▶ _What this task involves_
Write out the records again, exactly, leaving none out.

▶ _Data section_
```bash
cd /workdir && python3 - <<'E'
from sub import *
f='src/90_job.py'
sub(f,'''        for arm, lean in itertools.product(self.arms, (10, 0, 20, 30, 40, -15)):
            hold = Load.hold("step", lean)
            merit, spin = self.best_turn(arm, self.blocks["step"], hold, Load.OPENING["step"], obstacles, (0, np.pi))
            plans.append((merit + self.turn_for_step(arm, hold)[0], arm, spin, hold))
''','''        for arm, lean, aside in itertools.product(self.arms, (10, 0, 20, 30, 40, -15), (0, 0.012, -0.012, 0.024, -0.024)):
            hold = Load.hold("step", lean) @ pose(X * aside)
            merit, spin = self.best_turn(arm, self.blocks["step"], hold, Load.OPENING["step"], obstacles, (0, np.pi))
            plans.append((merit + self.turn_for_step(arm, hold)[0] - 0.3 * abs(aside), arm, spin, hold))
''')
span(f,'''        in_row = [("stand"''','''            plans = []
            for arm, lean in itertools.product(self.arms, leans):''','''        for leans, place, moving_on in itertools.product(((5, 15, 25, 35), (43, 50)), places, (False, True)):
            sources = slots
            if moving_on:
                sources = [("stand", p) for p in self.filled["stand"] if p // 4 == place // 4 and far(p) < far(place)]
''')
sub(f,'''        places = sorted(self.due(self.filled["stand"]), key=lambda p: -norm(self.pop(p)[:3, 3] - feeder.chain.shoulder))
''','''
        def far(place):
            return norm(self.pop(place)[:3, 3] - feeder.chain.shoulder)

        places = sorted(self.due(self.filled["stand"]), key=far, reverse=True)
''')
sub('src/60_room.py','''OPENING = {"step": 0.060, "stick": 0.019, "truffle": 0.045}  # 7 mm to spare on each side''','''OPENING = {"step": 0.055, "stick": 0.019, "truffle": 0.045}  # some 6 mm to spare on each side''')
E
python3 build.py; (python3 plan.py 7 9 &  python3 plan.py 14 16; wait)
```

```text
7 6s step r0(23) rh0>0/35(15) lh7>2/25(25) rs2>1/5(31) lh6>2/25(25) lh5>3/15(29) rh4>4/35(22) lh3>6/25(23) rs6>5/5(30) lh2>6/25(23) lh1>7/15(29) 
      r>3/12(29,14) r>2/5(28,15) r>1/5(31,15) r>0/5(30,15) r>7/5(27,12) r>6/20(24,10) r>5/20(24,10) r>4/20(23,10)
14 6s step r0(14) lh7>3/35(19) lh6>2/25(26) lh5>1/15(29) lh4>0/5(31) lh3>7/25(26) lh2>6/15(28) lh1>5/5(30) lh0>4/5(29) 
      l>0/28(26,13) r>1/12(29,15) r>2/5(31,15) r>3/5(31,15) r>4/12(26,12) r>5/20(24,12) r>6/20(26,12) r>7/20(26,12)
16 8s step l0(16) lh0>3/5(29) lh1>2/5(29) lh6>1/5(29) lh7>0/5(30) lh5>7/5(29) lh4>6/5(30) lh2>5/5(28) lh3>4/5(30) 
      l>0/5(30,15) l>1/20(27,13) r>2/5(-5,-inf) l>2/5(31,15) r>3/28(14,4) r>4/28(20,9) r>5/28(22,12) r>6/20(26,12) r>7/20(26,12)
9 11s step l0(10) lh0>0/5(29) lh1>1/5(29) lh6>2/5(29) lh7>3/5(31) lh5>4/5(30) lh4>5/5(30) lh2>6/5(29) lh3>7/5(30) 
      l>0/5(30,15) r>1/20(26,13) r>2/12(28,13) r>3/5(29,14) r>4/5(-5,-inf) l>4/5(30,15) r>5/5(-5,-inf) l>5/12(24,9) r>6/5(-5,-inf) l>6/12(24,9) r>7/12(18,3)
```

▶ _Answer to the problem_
```bash
cd /workdir && python3 - <<'E'
from sub import *
f='src/90_job.py'
sub(f,'''        for arm, lean in itertools.product(self.arms, (10, 0, 20, 30, 40, -15)):
            hold = Load.hold("step", lean)
            merit, spin = self.best_turn(arm, self.blocks["step"], hold, Load.OPENING["step"], obstacles, (0, np.pi))
            plans.append((merit + self.turn_for_step(arm, hold)[0], arm, spin, hold))
''','''        for arm, lean, aside in itertools.product(self.arms, (10, 0, 20, 30, 40, -15), (0, 0.012, -0.012, 0.024, -0.024)):
            hold = Load.hold("step", lean) @ pose(X * aside)
            merit, spin = self.best_turn(arm, self.blocks["step"], hold, Load.OPENING["step"], obstacles, (0, np.pi))
            plans.append((merit + self.turn_for_step(arm, hold)[0] - 0.3 * abs(aside), arm, spin, hold))
''')
span(f,'''        in_row = [("stand"''','''            plans = []
            for arm, lean in itertools.product(self.arms, leans):''','''        for leans, place, moving_on in itertools.product(((5, 15, 25, 35), (43, 50)), places, (False, True)):
            sources = slots
            if moving_on:
                sources = [("stand", p) for p in self.filled["stand"] if p // 4 == place // 4 and far(p) < far(place)]
''')
sub(f,'''        places = sorted(self.due(self.filled["stand"]), key=lambda p: -norm(self.pop(p)[:3, 3] - feeder.chain.shoulder))
''','''
        def far(place):
            return norm(self.pop(place)[:3, 3] - feeder.chain.shoulder)

        places = sorted(self.due(self.filled["stand"]), key=far, reverse=True)
''')
sub('src/60_room.py','''OPENING = {"step": 0.060, "stick": 0.019, "truffle": 0.045}  # 7 mm to spare on each side''','''OPENING = {"step": 0.055, "stick": 0.019, "truffle": 0.045}  # some 6 mm to spare on each side''')
E
python3 build.py; (python3 plan.py 7 9 &  python3 plan.py 14 16; wait)
```

```text
7 6s step r0(23) rh0>0/35(15) lh7>2/25(25) rs2>1/5(31) lh6>2/25(25) lh5>3/15(29) rh4>4/35(22) lh3>6/25(23) rs6>5/5(30) lh2>6/25(23) lh1>7/15(29) 
      r>3/12(29,14) r>2/5(28,15) r>1/5(31,15) r>0/5(30,15) r>7/5(27,12) r>6/20(24,10) r>5/20(24,10) r>4/20(23,10)
14 6s step r0(14) lh7>3/35(19) lh6>2/25(26) lh5>1/15(29) lh4>0/5(31) lh3>7/25(26) lh2>6/15(28) lh1>5/5(30) lh0>4/5(29) 
      l>0/28(26,13) r>1/12(29,15) r>2/5(31,15) r>3/5(31,15) r>4/12(26,12) r>5/20(24,12) r>6/20(26,12) r>7/20(26,12)
16 8s step l0(16) lh0>3/5(29) lh1>2/5(29) lh6>1/5(29) lh7>0/5(30) lh5>7/5(29) lh4>6/5(30) lh2>5/5(28) lh3>4/5(30) 
      l>0/5(30,15) l>1/20(27,13) r>2/5(-5,-inf) l>2/5(31,15) r>3/28(14,4) r>4/28(20,9) r>5/28(22,12) r>6/20(26,12) r>7/20(26,12)
9 11s step l0(10) lh0>0/5(29) lh1>1/5(29) lh6>2/5(29) lh7>3/5(31) lh5>4/5(30) lh4>5/5(30) lh2>6/5(29) lh3>7/5(30) 
      l>0/5(30,15) r>1/20(26,13) r>2/12(28,13) r>3/5(29,14) r>4/5(-5,-inf) l>4/5(30,15) r>5/5(-5,-inf) l>5/12(24,9) r>6/5(-5,-inf) l>6/12(24,9) r>7/12(18,3)
```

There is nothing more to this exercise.